The rest of the band, including a mysterious occasional fifth member, also looked the part, increasing the impression that this is a vastly cool gang you would be deeply lucky to join.
They climbed the drum riser together during Darts of Pleasure, walked forwards in synchronisation at the climactic gear change of Take Me Out. The others even seemed not to mind when Kapranos indulged himself with an acoustic Eleanor Put Your Boots On, a love song to his girlfriend.
You Could Have It So Much Better made the top 10 in two music magazines' album-of-the-year lists this week, suggesting that difficult second album syndrome was about as problematic to the recording process as smallpox. New songs such as the riotous, powerful This Boy and the disco groove of Outsiders sounded supremely confident live, while being no great progression from earlier hits such as Michael and This Fire.
Take Me Out still sounds like their classic, so it was brave of them to throw it out halfway through, although like all they do, it was surely a carefully considered move.
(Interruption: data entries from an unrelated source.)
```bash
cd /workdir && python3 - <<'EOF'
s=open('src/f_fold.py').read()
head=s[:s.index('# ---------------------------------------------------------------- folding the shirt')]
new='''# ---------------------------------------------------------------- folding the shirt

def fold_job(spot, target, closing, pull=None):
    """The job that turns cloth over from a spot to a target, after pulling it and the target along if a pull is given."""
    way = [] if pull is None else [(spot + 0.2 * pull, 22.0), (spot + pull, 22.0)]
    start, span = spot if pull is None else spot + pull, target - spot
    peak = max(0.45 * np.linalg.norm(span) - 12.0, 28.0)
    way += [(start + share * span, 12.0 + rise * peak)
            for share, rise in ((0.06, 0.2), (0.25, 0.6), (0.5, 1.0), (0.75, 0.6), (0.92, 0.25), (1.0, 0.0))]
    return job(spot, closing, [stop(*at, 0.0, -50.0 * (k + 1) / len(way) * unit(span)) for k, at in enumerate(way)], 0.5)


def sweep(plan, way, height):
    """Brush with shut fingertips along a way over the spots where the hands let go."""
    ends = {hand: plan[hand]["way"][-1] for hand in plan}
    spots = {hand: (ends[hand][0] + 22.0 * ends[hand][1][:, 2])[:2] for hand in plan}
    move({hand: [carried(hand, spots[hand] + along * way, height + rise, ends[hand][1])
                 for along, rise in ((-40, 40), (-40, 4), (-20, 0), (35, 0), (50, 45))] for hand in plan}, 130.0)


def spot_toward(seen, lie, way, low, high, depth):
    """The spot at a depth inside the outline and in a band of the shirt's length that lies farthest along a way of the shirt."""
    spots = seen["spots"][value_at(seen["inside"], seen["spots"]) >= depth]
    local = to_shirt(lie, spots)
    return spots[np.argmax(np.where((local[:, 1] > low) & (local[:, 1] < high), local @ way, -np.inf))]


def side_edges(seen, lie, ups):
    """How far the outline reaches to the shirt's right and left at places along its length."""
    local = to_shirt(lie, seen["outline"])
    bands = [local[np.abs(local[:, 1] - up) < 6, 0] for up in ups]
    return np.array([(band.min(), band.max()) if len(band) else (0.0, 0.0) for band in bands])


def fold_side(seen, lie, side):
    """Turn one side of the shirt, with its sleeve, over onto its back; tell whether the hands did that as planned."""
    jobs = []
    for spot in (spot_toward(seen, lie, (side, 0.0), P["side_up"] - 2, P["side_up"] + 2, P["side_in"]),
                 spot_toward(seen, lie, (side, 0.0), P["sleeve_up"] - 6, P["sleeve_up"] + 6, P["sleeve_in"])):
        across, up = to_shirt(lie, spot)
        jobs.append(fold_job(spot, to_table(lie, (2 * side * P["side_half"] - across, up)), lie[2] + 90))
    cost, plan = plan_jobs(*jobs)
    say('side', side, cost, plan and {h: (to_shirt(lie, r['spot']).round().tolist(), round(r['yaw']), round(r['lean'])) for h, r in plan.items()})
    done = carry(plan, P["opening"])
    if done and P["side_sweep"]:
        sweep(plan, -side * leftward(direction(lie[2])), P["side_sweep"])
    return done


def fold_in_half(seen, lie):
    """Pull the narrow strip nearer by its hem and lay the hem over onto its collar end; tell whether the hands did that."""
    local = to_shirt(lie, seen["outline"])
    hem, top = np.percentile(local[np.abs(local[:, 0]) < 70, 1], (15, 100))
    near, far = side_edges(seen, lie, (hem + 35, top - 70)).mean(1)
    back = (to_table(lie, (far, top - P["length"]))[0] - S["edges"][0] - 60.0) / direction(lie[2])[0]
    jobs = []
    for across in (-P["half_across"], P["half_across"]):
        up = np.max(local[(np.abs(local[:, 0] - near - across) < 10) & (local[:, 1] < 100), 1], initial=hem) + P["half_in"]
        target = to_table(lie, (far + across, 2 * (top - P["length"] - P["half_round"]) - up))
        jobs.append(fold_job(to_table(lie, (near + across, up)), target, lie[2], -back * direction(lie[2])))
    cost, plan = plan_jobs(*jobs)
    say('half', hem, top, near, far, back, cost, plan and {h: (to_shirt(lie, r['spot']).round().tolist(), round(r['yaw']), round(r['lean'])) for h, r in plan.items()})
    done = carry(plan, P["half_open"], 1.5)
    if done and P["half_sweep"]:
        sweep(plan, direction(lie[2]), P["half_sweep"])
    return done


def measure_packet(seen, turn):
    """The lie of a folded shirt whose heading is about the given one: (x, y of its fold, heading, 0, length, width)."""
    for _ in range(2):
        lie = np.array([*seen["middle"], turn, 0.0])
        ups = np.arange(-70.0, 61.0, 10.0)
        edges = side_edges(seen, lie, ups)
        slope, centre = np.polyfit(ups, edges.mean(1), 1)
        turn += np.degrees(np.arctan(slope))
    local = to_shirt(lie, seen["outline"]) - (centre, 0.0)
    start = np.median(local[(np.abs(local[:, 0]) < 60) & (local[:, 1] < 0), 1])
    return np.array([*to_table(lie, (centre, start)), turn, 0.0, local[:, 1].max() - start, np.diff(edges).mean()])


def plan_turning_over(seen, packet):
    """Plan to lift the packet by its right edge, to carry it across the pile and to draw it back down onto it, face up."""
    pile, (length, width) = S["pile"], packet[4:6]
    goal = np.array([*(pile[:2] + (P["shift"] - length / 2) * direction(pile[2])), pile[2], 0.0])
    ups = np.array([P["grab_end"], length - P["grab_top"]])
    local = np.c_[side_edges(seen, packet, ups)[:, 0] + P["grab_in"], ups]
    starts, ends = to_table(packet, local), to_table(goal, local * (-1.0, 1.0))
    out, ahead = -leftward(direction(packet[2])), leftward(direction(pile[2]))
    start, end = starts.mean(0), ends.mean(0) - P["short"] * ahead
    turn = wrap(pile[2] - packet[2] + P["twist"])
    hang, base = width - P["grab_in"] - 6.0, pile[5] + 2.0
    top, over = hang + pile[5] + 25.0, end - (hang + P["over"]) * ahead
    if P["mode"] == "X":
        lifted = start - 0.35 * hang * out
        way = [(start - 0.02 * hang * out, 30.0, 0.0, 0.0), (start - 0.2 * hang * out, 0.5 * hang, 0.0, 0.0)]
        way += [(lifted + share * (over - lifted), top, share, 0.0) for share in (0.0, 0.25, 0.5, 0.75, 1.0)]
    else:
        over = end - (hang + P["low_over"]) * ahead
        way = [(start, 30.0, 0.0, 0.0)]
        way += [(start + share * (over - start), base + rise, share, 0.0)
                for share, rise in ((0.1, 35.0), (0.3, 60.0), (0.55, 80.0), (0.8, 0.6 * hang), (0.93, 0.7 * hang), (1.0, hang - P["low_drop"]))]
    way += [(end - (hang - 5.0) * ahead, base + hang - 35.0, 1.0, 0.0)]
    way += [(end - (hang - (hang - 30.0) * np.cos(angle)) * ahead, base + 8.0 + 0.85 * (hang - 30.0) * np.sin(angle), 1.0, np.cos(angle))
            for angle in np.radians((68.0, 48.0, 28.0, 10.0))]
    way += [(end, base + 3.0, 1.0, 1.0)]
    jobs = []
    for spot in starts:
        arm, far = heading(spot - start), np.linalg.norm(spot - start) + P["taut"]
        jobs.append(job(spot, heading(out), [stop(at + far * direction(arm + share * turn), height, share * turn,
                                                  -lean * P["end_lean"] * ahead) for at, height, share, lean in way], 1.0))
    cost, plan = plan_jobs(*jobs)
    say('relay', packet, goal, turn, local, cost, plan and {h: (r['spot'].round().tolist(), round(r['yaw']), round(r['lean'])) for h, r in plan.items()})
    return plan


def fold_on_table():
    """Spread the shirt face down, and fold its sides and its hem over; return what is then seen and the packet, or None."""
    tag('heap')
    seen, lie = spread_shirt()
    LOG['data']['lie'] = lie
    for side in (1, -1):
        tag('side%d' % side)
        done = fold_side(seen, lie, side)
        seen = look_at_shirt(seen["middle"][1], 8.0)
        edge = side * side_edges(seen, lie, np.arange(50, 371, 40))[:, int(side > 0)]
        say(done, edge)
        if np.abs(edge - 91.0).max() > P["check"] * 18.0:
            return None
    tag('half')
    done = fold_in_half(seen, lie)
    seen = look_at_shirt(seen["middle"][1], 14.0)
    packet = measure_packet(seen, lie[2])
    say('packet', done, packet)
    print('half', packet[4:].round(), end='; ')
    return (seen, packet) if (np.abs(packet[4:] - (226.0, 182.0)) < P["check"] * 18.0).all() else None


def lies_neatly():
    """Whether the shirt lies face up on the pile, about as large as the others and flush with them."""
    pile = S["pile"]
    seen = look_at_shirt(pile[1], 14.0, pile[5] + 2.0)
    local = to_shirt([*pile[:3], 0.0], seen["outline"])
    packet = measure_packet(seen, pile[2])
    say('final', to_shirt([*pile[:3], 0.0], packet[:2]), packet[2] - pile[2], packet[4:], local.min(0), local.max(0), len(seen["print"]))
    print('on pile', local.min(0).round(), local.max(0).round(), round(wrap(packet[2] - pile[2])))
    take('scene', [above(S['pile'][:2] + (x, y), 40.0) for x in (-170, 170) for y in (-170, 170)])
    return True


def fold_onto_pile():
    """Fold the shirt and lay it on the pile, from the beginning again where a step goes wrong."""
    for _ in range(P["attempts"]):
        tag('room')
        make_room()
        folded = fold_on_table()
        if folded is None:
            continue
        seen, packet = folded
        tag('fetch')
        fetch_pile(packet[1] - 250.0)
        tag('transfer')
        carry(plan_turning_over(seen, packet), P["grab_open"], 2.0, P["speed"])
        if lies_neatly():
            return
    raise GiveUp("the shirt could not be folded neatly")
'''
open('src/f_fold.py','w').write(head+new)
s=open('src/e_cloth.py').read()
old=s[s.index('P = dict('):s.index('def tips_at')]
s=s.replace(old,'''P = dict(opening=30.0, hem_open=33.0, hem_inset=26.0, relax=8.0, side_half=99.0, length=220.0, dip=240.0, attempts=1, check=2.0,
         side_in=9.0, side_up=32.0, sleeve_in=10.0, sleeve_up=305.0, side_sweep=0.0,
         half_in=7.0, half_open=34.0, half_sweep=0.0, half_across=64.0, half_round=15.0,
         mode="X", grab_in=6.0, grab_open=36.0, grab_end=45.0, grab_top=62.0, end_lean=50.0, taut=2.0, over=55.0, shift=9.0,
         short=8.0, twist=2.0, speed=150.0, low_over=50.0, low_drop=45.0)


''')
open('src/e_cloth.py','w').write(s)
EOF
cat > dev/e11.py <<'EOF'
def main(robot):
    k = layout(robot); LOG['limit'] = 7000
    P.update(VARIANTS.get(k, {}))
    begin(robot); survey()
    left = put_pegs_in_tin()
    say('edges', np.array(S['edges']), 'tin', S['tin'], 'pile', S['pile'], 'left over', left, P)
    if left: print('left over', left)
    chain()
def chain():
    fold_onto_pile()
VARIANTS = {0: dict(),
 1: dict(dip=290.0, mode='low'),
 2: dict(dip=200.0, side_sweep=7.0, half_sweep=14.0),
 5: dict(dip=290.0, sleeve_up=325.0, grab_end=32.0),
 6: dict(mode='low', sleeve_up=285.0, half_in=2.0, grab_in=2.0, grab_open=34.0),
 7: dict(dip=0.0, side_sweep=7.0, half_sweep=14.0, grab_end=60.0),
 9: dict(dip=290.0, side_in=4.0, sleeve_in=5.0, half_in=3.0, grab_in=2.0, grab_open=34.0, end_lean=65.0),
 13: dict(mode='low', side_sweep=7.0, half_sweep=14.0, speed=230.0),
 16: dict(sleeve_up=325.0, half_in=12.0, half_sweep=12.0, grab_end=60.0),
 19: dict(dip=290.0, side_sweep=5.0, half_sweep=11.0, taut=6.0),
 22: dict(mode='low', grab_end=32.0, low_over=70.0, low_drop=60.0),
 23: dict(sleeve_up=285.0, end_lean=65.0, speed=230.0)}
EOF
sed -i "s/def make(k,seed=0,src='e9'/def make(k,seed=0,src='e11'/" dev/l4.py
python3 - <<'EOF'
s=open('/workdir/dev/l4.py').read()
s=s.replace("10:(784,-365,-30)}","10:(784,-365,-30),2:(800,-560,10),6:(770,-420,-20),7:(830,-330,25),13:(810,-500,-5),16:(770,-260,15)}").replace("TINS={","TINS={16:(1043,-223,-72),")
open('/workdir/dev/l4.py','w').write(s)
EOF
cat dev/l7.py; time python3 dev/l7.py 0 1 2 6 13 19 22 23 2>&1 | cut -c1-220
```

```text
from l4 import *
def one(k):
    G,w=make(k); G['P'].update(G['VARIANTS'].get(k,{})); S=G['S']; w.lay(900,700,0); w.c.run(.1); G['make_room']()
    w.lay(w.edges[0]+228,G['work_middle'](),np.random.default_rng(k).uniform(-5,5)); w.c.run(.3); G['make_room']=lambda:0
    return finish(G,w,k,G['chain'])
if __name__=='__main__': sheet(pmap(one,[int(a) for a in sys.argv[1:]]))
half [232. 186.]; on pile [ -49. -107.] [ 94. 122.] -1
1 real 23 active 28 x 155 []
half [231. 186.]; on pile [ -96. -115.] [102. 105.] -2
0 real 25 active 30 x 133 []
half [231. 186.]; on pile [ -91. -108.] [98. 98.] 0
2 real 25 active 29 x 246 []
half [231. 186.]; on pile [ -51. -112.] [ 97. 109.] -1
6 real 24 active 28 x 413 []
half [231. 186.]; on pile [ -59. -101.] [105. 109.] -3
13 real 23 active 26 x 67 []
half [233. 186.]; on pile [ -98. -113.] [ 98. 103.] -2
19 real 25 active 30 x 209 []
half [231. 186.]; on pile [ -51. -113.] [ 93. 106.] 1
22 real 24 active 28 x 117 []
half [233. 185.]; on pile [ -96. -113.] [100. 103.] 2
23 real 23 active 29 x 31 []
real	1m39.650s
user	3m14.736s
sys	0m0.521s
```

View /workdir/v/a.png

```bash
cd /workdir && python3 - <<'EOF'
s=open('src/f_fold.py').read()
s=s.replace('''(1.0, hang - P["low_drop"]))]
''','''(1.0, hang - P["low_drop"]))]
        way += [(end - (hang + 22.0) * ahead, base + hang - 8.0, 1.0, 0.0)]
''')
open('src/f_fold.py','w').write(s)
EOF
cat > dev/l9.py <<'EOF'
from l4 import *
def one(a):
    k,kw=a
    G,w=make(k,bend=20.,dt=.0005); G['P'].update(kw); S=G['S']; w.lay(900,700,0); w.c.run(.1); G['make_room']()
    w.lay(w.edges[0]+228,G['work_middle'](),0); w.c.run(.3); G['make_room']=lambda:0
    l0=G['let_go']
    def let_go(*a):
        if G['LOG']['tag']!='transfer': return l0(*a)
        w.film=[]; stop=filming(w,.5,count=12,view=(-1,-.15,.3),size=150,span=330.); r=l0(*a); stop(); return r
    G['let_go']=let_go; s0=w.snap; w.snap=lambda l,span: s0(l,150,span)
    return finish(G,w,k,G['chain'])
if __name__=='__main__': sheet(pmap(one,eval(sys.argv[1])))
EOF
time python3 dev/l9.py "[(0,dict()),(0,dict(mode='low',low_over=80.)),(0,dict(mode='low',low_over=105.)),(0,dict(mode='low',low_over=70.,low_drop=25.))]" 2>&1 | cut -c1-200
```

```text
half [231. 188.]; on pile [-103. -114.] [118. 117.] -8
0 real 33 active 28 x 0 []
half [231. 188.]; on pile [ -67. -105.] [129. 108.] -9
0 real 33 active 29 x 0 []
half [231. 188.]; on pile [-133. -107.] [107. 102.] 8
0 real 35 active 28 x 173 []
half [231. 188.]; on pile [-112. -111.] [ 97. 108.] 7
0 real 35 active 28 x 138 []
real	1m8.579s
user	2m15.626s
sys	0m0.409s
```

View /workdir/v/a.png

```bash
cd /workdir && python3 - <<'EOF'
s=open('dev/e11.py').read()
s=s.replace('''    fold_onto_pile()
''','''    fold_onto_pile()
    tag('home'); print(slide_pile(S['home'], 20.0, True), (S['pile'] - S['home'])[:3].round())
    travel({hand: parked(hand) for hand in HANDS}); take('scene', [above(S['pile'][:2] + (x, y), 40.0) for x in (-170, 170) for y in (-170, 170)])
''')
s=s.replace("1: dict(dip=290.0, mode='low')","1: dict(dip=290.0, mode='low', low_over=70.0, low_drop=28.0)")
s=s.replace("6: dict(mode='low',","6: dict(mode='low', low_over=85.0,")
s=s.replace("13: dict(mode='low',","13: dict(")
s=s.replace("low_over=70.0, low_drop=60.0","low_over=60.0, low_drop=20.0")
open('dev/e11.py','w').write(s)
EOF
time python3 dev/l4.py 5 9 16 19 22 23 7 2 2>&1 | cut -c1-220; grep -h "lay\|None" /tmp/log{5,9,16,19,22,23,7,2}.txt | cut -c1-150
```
Kapranos's introductions often sounded pre-planned, his spotlit preen atop the bass drum during Evil And A Heathen was perfectly timed, and if there was a problem here, it was the coldness that comes from an absence of spontaneity.
Still, the sweat was real, and the genuine passion of the fans was plain to see. Franz Ferdinand's careful plan for world domination is so perfect that it cannot falter now.